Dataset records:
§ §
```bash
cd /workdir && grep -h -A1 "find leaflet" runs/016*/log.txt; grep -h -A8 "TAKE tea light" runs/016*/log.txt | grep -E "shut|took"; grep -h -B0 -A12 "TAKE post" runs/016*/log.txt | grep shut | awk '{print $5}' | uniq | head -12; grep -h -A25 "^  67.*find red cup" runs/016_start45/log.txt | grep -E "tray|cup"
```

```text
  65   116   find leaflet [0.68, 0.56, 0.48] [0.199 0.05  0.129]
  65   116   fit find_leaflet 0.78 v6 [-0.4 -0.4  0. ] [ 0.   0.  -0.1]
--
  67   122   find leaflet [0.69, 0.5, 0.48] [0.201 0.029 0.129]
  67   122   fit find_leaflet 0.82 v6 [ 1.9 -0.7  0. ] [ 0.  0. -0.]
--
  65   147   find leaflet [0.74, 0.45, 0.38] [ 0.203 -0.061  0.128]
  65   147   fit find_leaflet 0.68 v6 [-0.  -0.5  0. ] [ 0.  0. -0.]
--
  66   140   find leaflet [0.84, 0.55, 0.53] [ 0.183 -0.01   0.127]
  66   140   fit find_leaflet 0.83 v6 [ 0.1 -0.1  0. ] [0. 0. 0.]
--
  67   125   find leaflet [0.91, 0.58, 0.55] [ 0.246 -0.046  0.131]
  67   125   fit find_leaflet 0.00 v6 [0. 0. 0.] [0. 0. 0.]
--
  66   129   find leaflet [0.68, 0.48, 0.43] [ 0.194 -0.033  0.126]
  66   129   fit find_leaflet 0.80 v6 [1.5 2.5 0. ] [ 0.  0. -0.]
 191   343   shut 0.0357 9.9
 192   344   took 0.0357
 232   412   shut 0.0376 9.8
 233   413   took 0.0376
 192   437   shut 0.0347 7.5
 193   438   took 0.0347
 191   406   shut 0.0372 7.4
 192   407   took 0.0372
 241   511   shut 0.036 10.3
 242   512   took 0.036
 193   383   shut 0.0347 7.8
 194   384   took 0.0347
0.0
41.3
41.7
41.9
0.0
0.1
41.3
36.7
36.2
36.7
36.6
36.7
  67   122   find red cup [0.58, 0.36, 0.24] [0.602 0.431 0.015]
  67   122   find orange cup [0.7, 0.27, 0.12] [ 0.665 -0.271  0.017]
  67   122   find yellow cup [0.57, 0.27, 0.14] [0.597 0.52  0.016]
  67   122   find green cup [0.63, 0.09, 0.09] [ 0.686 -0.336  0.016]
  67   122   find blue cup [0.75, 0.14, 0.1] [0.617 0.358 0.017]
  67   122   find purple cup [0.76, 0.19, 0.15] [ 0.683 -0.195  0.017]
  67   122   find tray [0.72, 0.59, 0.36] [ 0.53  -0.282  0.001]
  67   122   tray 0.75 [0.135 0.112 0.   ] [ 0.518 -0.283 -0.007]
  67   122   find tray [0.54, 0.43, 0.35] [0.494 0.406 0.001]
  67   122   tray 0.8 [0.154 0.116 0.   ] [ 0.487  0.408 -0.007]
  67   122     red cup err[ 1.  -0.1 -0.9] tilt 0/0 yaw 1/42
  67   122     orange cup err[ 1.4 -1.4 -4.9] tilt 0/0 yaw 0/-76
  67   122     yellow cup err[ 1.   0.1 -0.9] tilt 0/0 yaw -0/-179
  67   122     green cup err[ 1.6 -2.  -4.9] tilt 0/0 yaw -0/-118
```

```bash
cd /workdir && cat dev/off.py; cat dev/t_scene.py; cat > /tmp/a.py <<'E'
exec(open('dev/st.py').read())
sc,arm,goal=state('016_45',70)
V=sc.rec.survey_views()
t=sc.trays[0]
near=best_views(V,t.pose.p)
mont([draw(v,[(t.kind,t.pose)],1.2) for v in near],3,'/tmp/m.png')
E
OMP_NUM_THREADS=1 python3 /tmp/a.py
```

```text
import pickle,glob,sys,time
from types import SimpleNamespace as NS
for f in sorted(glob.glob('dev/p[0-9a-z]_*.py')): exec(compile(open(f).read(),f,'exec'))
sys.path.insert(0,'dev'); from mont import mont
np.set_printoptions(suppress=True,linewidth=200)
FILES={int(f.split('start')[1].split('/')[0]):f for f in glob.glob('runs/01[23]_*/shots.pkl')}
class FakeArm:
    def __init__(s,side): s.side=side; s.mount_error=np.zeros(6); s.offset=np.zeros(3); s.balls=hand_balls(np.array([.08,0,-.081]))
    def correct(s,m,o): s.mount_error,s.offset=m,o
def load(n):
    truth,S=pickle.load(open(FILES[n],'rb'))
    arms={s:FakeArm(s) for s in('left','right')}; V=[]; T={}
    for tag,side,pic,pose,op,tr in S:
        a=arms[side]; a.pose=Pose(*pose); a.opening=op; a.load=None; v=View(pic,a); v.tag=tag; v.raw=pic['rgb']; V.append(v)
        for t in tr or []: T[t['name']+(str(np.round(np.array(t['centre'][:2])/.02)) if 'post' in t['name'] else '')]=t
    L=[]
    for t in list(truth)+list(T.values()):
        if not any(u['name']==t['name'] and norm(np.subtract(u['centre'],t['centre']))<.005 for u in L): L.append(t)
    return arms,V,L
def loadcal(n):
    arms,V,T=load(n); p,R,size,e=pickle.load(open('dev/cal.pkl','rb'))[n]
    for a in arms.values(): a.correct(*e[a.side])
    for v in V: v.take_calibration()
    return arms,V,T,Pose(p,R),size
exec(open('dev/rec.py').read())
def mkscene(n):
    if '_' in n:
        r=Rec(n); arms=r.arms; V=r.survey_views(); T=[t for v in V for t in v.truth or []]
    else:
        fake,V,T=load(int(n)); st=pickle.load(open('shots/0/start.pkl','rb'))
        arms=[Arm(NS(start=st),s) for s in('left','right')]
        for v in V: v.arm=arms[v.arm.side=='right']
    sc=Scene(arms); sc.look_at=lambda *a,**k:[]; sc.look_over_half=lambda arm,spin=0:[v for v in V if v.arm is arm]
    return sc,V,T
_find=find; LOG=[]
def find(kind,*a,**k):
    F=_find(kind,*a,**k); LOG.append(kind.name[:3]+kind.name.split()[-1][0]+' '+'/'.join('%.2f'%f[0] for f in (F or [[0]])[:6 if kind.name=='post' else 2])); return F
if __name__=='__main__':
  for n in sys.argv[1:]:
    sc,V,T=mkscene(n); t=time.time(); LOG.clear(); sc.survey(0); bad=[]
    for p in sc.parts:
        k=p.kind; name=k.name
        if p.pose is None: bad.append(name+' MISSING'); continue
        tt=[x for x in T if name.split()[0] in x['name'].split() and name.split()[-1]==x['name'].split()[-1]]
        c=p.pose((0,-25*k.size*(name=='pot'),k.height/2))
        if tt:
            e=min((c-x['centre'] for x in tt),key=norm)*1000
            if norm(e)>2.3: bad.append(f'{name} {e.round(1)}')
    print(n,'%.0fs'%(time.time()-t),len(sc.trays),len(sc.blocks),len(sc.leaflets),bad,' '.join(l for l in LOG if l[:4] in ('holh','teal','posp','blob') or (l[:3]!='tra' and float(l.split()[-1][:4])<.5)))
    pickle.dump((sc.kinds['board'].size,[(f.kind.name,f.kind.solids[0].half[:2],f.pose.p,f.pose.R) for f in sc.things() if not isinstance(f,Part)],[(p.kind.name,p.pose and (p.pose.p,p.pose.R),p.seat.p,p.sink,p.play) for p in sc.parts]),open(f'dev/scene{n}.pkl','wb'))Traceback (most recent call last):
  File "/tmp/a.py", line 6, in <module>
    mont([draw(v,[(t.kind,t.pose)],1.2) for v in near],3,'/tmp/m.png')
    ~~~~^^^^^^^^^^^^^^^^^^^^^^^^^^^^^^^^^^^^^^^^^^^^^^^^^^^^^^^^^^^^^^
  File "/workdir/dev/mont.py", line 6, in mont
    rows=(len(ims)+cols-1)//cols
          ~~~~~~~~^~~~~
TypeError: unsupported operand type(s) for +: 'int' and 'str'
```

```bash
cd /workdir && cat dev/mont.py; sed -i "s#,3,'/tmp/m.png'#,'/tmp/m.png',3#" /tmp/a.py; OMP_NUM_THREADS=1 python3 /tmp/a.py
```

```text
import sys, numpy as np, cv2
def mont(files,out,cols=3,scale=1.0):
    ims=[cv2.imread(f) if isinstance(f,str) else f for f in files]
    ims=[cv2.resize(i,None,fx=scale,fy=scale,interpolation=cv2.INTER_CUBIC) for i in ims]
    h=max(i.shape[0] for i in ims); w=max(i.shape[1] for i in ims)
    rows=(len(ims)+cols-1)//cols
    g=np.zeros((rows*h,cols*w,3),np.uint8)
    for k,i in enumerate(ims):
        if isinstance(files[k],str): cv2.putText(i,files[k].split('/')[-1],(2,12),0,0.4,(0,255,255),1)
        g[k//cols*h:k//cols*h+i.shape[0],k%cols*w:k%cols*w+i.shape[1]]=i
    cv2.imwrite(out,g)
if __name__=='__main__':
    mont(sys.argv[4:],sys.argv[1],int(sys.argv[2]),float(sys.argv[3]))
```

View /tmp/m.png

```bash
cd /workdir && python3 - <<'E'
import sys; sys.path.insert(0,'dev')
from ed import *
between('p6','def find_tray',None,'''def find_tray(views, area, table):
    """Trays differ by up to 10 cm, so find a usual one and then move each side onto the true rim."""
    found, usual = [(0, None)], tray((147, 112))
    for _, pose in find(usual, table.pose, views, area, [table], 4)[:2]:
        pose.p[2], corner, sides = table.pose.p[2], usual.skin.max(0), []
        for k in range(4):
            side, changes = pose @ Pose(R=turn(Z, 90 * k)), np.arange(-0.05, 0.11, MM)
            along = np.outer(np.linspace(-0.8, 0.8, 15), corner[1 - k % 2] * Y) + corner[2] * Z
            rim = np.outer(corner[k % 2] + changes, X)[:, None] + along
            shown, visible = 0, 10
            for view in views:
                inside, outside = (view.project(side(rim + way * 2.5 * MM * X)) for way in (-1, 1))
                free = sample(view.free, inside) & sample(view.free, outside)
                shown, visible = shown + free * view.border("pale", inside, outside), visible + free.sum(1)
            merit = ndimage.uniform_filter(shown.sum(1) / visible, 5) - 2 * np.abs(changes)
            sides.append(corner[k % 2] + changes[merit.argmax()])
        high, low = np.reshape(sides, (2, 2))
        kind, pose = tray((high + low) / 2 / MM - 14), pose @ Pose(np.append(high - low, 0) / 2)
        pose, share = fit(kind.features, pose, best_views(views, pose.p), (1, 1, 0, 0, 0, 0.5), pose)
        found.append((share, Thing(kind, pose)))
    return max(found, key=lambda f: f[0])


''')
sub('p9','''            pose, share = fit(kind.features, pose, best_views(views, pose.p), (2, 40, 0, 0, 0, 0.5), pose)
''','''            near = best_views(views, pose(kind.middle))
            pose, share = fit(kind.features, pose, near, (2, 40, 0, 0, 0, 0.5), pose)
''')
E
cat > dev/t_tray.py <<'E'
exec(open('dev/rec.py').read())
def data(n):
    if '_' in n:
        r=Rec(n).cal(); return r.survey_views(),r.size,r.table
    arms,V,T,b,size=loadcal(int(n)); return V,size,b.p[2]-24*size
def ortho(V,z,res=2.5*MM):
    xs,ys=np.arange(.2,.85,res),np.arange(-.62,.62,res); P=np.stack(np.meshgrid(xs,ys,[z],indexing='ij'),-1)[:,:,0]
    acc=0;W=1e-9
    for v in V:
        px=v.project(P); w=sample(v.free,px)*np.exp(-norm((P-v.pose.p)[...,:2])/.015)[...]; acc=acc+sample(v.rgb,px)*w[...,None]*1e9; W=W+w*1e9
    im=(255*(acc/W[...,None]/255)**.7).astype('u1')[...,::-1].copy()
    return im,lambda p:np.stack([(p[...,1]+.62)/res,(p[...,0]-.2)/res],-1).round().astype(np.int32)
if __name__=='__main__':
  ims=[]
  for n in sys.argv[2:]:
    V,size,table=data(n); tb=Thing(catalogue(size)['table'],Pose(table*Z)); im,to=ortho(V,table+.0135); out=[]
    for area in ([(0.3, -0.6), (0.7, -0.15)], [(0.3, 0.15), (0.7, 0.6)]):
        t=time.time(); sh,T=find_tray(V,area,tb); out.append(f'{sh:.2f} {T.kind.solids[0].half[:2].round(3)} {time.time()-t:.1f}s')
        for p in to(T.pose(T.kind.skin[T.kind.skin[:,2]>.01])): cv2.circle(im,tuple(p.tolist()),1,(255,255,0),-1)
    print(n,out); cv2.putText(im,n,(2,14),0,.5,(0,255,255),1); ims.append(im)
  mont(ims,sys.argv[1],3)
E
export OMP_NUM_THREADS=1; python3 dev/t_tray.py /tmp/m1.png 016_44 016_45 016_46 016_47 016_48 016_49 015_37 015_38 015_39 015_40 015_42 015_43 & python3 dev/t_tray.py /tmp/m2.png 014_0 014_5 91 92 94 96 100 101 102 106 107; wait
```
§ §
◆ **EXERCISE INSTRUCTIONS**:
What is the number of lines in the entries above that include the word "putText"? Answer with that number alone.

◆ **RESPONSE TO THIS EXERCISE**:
2